Investors, US crude producers scramble to lock in oil price spike
Published by Global Banking & Finance Review®
Posted on March 3, 2026
3 min readLast updated: March 3, 2026
Published by Global Banking & Finance Review®
Posted on March 3, 2026
3 min readLast updated: March 3, 2026
Investors and U.S. crude producers rushed to hedge amid a sharp oil price spike following conflict involving Israel, the U.S., and Iran. A record 12.7 million energy futures and options contracts traded on ICE, with producers using swaps to lock in high prices and manage risk amid threats to Strait
By Georgina McCartney
HOUSTON, March 3 (Reuters) - Investors rushed to lock in a spike in oil prices this week, resulting in a record volume of energy futures and options contracts changing hands on Monday, the first trading day after Israel and the U.S. bombed Iran and Tehran retaliated.
Hedging provides traders with opportunities to profit in times of volatility, and can help producers reduce risk and protect their production from sharp moves in the market by locking in a price for their oil.
Investors traded a record 12.7 million energy futures and options contracts on the Intercontinental Exchange on Monday as oil futures jumped, ICE said on Tuesday.
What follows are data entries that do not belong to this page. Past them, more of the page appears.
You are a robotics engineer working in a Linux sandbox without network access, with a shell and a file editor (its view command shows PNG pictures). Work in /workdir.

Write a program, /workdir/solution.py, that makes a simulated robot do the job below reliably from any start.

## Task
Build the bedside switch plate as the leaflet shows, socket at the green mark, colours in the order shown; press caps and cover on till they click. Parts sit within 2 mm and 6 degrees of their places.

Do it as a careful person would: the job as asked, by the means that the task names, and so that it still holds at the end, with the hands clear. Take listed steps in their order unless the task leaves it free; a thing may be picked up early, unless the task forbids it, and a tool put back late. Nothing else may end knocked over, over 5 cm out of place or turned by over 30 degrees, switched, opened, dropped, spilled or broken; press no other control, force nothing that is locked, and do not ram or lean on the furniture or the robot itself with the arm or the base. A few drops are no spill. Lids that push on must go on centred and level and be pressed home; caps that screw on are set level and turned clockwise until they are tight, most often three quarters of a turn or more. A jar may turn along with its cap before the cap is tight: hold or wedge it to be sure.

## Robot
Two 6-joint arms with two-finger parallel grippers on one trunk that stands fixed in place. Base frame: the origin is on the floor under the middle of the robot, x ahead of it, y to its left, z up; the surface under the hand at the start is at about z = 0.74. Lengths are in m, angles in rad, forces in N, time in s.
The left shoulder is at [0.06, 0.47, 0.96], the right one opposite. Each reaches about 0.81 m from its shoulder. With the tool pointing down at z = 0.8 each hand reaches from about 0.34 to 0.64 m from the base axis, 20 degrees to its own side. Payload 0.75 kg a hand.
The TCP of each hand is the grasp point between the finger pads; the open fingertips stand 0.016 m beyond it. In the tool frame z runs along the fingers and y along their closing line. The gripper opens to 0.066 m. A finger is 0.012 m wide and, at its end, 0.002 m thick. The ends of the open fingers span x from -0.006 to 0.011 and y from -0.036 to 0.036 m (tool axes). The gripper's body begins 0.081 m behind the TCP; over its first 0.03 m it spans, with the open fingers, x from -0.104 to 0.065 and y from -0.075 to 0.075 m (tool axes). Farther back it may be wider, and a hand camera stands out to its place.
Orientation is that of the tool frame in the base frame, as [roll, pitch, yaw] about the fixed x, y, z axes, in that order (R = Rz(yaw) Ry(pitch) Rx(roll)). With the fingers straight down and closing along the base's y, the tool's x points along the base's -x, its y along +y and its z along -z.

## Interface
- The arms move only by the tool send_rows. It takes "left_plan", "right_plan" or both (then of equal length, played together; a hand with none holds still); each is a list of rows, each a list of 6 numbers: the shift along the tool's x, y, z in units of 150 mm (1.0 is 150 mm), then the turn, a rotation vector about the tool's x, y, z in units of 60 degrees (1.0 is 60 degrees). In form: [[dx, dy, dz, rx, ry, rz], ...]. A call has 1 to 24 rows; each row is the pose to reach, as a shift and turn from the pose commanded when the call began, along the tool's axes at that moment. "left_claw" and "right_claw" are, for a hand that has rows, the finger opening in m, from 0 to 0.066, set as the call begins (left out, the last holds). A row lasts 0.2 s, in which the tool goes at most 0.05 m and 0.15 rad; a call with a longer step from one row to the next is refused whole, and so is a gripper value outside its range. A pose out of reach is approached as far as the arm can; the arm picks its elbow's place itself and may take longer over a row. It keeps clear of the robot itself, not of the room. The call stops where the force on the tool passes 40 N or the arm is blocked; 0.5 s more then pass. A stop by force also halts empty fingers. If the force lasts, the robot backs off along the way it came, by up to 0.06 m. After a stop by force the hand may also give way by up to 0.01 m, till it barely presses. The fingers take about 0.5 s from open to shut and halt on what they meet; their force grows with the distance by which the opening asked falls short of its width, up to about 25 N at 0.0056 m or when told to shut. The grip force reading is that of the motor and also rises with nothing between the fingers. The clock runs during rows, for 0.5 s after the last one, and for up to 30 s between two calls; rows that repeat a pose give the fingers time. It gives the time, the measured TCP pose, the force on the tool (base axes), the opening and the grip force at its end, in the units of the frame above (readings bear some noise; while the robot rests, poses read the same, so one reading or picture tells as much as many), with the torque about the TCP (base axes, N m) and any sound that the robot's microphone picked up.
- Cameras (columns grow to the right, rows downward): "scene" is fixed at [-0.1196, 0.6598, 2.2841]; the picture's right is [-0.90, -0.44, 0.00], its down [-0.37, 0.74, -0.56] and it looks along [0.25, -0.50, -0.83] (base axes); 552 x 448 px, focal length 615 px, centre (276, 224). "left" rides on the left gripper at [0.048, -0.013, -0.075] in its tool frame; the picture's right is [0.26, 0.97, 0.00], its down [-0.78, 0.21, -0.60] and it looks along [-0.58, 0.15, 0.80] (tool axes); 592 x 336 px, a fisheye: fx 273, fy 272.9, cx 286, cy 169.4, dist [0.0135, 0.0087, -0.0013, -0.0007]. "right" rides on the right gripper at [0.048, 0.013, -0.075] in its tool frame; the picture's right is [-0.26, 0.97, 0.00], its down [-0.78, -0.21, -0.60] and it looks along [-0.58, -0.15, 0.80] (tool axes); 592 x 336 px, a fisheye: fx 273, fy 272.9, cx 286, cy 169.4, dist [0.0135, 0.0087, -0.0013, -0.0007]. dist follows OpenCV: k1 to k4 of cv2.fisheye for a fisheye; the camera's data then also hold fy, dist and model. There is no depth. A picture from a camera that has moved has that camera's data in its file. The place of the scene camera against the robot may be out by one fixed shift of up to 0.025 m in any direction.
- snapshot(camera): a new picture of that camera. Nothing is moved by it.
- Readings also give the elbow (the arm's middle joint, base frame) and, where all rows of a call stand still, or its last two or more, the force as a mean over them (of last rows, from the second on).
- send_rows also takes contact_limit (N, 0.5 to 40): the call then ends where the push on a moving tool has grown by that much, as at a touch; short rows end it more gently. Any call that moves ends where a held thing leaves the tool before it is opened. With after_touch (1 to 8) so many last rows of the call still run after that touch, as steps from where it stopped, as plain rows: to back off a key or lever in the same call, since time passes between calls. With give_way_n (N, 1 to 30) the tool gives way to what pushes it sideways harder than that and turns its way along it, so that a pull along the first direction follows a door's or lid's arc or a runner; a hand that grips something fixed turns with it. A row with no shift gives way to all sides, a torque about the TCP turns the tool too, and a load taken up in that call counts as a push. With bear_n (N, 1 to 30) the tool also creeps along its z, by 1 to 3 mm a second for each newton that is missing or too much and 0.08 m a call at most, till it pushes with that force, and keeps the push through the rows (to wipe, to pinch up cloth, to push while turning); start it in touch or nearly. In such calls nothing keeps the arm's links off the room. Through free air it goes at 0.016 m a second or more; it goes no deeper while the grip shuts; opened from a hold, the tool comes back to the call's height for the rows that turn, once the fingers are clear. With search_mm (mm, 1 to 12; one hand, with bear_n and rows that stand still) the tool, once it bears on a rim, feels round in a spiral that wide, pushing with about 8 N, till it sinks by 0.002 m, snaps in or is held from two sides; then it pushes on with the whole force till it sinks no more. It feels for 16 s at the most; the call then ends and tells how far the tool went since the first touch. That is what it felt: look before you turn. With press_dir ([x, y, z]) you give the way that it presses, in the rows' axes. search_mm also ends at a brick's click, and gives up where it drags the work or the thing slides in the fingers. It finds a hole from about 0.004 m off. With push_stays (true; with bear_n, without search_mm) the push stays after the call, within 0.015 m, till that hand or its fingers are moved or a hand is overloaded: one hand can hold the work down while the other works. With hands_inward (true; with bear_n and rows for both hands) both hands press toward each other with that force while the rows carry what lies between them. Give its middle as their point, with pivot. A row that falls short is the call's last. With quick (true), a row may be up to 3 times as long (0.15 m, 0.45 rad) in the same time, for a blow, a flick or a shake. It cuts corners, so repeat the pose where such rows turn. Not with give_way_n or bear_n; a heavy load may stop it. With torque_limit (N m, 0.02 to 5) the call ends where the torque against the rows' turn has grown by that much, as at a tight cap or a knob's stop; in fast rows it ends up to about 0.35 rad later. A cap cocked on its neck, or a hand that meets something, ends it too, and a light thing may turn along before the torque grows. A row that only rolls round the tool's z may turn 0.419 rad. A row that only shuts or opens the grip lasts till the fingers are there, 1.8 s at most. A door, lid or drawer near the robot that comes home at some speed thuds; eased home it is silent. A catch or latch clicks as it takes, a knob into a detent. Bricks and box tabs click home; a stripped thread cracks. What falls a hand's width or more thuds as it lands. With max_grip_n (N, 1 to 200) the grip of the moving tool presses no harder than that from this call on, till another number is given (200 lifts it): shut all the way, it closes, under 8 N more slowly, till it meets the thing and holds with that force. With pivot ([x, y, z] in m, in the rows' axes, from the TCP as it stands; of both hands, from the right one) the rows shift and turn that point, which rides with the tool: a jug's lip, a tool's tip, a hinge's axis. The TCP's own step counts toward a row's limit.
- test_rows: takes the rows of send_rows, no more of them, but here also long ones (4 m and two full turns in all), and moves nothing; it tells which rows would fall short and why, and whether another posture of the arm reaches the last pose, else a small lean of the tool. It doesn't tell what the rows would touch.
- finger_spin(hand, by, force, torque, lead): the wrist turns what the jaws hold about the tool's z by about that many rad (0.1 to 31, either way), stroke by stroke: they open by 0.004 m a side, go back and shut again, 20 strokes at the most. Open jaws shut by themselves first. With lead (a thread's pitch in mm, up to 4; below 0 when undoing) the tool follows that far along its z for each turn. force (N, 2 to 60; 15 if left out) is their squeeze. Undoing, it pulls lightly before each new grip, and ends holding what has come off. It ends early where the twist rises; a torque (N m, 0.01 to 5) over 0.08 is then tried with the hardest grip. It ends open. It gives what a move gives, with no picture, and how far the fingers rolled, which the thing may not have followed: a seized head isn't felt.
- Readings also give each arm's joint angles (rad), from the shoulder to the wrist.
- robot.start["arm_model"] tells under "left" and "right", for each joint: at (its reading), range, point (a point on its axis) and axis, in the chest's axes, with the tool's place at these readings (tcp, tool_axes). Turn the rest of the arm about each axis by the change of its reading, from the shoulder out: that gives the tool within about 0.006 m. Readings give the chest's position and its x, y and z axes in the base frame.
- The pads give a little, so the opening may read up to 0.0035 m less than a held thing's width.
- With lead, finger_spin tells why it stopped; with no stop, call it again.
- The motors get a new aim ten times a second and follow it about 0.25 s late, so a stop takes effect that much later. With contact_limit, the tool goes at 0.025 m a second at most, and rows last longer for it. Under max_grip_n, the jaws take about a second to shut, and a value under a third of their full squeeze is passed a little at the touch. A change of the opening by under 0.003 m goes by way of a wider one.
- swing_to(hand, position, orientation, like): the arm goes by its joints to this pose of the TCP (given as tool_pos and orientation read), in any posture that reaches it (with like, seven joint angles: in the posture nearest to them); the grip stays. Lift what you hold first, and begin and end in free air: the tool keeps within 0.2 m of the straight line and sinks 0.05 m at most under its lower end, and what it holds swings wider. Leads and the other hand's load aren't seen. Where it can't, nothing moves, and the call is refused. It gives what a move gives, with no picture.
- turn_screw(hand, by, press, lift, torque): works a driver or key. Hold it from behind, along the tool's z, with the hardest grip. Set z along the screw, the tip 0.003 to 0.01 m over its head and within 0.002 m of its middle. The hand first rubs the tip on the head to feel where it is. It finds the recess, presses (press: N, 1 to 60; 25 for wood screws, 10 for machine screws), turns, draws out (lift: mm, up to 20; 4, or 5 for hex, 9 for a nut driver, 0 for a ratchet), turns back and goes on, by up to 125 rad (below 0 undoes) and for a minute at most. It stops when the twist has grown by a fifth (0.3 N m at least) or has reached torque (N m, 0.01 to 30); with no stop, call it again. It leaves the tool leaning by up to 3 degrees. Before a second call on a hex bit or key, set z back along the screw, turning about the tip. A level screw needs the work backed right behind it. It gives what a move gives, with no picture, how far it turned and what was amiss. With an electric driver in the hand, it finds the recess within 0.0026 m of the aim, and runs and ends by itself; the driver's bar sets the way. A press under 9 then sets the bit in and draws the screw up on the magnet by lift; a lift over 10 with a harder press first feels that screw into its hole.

Crude oil futures traded at multi-month highs during the session.
ICE Low Sulphur Gasoil, the global benchmark for refined oil products, saw a record 1.3 million futures and options contracts traded, beating the previous record set on June 13, 2025, when Israel and Iran also traded air strikes.
U.S. diesel futures settled nearly 12% higher on Monday, outperforming both U.S. crude and gasoline futures, which settled over 6% and nearly 4% higher, respectively.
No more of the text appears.